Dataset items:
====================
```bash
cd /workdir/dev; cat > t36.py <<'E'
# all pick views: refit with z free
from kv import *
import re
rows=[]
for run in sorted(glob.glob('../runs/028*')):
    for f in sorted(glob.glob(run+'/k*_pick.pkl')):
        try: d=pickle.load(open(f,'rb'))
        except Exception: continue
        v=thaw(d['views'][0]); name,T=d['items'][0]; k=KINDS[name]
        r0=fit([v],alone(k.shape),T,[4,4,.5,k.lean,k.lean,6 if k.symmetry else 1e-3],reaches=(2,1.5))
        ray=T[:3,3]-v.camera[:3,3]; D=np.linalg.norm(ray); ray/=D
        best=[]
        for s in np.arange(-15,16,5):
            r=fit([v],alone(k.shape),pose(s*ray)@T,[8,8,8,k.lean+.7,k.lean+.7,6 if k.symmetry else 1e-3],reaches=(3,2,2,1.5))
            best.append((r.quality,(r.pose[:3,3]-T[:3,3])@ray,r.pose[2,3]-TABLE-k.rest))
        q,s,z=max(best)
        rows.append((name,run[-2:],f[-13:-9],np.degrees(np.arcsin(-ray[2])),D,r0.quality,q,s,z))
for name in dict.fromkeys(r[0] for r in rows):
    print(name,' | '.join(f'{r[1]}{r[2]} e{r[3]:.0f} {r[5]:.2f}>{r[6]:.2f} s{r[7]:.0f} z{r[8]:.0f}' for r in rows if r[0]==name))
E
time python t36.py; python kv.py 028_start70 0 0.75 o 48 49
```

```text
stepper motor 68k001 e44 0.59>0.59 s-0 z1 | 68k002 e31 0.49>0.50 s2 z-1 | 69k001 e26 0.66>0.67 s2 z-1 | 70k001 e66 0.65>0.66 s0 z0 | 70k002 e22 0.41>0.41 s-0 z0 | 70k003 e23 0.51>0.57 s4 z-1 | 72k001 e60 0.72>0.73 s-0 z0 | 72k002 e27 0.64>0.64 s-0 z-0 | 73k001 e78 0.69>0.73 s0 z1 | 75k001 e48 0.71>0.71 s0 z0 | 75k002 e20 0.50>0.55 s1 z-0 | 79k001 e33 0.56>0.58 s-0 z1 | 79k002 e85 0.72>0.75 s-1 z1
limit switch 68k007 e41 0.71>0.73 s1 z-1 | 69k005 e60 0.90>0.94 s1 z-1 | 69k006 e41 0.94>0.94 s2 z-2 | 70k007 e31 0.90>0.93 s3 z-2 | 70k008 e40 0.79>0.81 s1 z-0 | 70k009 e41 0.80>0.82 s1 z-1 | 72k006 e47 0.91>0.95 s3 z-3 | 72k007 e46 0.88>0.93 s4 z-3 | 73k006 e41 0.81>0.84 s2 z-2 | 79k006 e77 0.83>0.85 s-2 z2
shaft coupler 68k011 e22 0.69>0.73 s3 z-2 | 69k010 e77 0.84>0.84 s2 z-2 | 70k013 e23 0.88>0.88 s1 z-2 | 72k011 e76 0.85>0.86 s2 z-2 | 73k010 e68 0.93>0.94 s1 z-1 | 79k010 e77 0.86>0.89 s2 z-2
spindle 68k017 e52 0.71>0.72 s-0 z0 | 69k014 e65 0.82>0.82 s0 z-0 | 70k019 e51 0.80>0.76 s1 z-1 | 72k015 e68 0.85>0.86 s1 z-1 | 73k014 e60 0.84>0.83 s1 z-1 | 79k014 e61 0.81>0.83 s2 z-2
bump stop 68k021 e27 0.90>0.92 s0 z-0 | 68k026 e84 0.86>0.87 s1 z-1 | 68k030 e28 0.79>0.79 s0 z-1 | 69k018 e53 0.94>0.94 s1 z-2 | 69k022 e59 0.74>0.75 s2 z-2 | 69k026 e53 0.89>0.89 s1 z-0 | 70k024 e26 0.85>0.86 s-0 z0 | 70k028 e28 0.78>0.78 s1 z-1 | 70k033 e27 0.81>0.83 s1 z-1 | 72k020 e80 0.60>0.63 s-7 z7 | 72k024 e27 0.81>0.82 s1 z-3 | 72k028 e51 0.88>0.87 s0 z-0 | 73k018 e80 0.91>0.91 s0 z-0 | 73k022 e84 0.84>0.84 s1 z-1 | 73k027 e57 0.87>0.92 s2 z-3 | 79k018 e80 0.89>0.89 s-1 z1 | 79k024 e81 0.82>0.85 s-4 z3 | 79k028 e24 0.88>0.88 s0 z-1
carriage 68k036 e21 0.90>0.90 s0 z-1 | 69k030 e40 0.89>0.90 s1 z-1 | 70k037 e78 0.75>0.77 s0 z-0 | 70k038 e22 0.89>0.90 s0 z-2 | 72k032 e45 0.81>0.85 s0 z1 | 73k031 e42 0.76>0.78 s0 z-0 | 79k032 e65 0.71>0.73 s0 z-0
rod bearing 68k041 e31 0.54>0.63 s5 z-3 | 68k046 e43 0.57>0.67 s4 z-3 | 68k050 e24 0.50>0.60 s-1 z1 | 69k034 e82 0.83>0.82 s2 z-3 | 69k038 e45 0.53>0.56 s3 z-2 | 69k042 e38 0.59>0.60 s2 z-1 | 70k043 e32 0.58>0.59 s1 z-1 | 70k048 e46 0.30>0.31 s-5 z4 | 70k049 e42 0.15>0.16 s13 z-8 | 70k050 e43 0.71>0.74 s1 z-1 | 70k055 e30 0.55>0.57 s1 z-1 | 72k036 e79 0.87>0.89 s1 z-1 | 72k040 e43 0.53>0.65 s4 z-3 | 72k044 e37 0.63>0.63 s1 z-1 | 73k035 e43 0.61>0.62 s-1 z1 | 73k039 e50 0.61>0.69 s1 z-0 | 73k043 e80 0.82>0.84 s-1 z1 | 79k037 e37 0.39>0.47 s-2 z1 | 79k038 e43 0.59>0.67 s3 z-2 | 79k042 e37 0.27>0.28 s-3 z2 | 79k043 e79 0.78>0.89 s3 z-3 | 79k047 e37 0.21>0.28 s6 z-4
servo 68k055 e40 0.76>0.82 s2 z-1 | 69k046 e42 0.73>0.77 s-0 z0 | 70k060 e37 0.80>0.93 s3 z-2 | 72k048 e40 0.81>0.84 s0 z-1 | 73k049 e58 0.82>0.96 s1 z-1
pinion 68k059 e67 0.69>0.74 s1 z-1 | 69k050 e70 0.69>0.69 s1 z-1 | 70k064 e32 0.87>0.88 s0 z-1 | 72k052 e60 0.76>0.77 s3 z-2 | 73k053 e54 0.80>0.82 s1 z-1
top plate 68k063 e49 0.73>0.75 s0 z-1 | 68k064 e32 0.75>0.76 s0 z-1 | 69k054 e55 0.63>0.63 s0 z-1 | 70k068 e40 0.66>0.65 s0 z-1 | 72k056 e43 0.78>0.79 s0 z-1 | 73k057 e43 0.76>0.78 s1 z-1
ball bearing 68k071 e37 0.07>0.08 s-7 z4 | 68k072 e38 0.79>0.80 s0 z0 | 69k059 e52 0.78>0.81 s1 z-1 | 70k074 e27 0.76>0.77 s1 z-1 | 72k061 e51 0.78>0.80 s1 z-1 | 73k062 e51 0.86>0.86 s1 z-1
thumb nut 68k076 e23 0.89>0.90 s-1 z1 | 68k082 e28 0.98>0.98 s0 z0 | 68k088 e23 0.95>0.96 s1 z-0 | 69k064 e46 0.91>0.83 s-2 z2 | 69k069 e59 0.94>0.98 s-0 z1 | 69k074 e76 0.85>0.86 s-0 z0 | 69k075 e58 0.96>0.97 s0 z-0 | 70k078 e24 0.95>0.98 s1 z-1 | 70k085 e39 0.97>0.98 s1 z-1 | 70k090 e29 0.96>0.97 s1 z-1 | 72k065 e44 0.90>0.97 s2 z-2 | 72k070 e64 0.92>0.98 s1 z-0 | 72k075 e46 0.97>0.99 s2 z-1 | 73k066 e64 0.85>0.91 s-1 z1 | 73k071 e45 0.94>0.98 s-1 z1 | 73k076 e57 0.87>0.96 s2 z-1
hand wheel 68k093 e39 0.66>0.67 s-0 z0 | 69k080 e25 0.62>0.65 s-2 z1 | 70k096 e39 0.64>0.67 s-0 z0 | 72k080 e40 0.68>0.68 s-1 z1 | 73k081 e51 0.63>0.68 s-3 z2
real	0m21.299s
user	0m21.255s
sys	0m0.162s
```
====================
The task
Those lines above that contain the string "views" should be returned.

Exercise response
# all pick views: refit with z free
        v=thaw(d['views'][0]); name,T=d['items'][0]; k=KINDS[name]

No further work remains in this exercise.